Hingga dikala ini, ia belum sanggup menyimpulkan apakah pelanggaran tersebut merupakan kelalaian maskapai Lion Air atau petugas Bandara. "Nanti kami klarifikasi," ungkapnya singkat.
Dugaan terkuat dari Human Error
Pengamat penerbangan Gerry Soejatman menilai pihak maskapai tidak sanggup serta merta disalahkan ini. Gerry menyebutkan kesalahan sanggup melibatkan banyak sekali pihak, mulai dari petugas Lion Air di counter check-in, petugas bandara di pintu depan pemeriksaan, sampai penumpangnya sendiri.“Karena memang masih ditemukan KTP yang dicek hanya satu orang saja. Padahal seharusnya setiap orang yang naik dicek KTP-nya, apakah sudah sesuai atau tidak,” ungkap Gerry kepada reporter Tirto pada Rabu (31/10/2018).
Gerry mengaku gres mendengar mengenai masalah ini, sehingga ia tidak berani berspekulasi dan menyimpulkan lebih lanjut. Namun ia mengatakan, tak menutup kemungkinan potensi terjadinya human error, mengingat yang melaksanakan verifikasi antara data penumpang di tiket dengan KTP bukan mesin.
“Untuk itu ada hukum keamanannya, bahwa penumpang yang terbang harus sesuai dengan KTP. Masalah siapa yang melaksanakan pemesanan, harus dijelaskan terlebih dahulu,” kata Gerry.

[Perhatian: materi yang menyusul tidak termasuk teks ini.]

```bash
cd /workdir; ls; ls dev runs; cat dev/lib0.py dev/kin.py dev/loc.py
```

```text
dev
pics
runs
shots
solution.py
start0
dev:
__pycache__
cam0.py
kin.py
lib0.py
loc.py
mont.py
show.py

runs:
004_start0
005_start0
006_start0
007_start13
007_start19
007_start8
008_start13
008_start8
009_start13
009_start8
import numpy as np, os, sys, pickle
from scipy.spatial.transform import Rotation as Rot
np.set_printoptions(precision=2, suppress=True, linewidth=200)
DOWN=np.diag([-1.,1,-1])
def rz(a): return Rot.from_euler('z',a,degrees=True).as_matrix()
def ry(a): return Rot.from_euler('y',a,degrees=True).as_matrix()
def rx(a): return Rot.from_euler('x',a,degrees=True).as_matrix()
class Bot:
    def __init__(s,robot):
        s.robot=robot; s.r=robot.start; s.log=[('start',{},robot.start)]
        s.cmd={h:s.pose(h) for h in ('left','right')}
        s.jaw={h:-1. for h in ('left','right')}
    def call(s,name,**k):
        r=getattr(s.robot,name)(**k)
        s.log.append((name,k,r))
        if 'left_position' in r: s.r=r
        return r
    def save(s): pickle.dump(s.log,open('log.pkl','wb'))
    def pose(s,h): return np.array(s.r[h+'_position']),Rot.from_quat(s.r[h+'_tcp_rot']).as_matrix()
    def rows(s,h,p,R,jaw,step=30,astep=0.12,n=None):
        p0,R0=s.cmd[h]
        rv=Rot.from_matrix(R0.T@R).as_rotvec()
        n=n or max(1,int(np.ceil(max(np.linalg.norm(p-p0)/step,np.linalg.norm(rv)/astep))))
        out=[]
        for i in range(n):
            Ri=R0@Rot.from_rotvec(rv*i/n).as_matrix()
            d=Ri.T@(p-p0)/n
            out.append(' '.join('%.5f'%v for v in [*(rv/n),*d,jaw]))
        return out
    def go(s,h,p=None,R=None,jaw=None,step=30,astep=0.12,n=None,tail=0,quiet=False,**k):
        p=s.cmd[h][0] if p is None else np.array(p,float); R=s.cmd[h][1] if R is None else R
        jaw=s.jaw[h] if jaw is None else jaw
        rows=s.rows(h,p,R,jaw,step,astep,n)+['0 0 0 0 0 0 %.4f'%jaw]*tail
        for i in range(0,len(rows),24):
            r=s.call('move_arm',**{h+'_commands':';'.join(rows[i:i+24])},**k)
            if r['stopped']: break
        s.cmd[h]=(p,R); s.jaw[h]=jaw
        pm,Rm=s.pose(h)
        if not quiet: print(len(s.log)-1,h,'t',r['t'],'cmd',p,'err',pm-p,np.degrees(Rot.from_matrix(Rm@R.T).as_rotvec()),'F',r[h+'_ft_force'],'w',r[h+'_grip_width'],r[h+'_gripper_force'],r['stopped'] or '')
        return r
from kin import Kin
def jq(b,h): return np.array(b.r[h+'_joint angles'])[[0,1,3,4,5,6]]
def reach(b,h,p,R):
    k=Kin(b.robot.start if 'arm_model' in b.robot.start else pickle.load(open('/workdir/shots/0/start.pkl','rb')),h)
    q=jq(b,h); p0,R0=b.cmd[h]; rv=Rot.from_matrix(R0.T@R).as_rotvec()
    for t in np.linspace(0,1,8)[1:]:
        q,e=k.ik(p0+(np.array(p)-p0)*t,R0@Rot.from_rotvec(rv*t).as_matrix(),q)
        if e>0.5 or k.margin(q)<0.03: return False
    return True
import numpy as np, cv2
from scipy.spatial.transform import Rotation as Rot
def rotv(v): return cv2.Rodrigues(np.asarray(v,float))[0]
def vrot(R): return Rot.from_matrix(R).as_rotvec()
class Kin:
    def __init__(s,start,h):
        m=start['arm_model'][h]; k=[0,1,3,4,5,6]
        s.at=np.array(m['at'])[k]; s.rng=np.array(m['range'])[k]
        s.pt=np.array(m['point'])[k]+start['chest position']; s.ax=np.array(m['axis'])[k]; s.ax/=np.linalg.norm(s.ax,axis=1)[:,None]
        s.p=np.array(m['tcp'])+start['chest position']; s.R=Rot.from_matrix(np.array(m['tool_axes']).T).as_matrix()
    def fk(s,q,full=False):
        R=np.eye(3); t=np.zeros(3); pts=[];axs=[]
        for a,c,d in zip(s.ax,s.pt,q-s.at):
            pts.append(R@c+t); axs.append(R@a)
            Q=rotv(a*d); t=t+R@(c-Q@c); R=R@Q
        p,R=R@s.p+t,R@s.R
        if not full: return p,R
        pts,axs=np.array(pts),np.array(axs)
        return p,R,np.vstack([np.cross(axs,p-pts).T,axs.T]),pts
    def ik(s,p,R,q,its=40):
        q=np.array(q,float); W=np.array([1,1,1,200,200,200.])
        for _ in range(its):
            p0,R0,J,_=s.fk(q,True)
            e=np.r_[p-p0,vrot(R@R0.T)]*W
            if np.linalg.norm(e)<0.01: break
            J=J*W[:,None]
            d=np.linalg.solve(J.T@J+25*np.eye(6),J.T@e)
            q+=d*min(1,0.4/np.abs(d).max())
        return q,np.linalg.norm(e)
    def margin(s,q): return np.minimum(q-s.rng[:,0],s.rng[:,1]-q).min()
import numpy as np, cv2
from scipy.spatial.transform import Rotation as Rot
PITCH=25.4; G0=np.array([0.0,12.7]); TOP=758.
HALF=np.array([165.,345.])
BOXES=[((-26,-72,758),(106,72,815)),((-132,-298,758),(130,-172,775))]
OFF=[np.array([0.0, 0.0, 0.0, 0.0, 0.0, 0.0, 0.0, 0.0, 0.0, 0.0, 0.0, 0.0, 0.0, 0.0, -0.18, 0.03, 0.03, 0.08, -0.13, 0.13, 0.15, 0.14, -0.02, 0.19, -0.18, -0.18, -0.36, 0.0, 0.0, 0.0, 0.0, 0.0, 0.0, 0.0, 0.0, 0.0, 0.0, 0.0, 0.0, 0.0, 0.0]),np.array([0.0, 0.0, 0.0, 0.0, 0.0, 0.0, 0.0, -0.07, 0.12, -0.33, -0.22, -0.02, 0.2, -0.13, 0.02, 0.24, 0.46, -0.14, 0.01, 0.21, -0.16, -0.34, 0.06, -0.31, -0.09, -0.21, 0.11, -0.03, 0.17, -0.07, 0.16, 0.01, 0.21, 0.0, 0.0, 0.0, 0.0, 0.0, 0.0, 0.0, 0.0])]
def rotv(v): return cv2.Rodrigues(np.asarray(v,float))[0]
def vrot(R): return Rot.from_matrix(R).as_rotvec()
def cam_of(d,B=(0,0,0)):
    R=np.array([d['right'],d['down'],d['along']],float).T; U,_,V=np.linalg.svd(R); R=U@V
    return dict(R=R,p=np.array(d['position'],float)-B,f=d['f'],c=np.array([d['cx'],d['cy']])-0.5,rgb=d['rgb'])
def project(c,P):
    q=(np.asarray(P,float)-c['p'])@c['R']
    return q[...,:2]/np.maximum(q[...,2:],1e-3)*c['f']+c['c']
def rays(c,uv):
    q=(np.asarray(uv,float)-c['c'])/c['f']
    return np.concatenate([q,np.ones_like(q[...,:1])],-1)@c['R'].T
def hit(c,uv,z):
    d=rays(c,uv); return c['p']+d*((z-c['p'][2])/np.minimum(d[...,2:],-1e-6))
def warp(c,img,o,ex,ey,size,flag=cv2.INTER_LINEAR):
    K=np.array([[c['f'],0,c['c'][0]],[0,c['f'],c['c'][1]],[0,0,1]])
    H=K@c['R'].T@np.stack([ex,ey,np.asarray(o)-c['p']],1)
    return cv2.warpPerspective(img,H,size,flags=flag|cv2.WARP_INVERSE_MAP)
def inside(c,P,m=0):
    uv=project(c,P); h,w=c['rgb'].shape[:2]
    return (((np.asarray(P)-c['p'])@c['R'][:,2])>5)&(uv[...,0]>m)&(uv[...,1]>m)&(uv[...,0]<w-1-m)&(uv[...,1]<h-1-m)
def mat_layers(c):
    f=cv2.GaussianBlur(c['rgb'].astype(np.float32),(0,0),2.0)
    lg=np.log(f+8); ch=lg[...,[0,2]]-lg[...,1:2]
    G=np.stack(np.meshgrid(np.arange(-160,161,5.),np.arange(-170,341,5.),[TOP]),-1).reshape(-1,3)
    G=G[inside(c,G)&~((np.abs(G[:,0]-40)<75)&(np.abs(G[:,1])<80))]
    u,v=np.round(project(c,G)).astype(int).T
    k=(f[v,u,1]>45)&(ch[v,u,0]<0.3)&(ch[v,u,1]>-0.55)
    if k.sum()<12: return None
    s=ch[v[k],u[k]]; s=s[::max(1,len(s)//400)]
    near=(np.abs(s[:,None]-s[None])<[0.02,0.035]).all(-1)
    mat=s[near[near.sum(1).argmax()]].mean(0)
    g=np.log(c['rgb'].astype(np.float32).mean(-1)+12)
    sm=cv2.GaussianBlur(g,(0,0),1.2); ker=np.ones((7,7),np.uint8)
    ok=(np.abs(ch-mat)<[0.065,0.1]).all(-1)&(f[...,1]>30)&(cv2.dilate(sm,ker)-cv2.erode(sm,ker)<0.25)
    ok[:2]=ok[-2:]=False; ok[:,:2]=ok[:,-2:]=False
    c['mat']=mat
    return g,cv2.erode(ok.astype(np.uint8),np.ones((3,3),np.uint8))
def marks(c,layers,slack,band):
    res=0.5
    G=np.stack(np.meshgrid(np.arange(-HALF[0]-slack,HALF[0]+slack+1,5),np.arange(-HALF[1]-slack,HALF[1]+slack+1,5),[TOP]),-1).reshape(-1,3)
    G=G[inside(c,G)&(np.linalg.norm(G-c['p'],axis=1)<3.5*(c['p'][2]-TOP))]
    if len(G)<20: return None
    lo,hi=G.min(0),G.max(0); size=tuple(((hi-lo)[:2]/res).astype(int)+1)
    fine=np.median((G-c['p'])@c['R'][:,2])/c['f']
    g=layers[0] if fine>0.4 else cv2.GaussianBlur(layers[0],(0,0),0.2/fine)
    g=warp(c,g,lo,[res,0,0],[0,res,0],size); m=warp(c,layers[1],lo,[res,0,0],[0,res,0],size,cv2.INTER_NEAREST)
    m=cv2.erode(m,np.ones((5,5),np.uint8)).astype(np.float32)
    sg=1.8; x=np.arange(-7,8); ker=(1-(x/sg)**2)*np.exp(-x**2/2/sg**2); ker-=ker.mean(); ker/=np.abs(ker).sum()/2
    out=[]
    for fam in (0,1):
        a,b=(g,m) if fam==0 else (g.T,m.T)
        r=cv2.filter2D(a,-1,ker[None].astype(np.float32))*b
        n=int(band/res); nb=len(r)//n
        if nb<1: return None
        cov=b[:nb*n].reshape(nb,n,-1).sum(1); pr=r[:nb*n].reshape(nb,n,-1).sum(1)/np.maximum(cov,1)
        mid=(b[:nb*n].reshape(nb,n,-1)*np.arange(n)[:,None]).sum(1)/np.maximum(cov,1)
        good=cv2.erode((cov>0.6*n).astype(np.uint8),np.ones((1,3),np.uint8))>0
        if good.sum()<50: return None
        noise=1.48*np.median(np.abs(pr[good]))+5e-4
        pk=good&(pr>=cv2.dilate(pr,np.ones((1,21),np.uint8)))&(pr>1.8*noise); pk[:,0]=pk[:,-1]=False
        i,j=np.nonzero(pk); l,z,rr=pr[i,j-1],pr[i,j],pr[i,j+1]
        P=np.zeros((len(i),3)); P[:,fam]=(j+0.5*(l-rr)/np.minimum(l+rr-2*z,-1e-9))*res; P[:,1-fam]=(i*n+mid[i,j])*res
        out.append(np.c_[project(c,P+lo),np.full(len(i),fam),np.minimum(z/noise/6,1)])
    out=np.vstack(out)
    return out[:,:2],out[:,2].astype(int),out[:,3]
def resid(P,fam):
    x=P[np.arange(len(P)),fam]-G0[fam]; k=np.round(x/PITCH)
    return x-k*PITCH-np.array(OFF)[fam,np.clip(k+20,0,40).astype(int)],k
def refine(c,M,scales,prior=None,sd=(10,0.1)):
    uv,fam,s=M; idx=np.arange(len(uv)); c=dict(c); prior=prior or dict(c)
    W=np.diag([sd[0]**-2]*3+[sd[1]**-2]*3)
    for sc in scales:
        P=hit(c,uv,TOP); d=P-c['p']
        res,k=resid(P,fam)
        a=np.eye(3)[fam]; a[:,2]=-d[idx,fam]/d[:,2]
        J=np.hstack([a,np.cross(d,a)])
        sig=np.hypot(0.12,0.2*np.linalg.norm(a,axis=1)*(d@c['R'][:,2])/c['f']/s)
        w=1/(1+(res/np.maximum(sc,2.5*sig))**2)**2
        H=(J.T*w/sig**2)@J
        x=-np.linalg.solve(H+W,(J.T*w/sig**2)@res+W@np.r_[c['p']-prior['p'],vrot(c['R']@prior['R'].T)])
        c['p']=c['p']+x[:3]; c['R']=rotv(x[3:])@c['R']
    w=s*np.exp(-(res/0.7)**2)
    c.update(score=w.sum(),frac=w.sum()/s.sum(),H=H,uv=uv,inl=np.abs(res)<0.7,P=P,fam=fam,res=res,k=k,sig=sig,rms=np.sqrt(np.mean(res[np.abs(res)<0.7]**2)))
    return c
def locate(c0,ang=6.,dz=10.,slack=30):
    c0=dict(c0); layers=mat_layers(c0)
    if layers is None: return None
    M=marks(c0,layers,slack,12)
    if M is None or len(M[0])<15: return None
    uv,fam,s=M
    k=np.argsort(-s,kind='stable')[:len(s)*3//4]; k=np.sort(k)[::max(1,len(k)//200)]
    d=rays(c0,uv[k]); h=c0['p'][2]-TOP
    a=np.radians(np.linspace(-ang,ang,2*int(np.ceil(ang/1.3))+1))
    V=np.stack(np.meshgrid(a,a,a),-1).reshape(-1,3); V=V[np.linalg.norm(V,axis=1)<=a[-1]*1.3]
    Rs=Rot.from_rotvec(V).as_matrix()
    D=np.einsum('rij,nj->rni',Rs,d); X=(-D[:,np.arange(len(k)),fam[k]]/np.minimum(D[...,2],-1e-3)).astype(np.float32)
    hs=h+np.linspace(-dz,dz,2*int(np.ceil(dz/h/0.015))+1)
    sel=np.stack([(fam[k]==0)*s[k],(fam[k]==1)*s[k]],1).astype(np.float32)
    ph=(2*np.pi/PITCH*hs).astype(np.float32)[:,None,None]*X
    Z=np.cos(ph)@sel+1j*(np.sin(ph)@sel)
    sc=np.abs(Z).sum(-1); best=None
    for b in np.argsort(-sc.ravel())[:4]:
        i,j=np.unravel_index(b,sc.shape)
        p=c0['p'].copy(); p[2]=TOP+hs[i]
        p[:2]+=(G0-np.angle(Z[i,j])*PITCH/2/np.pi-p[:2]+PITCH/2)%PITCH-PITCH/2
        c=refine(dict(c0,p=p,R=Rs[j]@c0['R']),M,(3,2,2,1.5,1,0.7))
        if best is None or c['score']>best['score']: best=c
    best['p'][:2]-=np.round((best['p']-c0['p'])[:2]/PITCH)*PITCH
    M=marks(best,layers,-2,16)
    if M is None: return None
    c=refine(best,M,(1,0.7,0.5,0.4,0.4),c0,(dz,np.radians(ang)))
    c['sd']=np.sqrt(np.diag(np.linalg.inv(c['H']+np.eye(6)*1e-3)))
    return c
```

Meski berpotensi menyalahi aturan, pengamat asuransi Irvan Rahardjo menyebutkan bahwa asuransi korban tetap sanggup cair. Irvan menyampaikan cara yang sanggup ditempuh yaitu dengan menyampaikan bukti-bukti yang memperkuat apabila Iyus benar-benar menjadi korban. Salah satunya dengan surat maut yang dikeluarkan RS Polri.
Namun Irvan tidak menampik apabila proses klaim untuk Iyus akan relatif sulit, mengingat ia bukan “penumpang yang sah” atau tidak terdaftar di manifes penumpang. Hanya saja, kata dia, keluarga Iyus tetap berpeluang memperoleh asuransi dengan memakai asas ex-gratia atau pertimbangan di luar syarat polis asuransi.
“Jumlahnya memang tidak sebesar nilai pertanggungan normal,” kata Irvan kepada reporter Tirto, Rabu kemarin.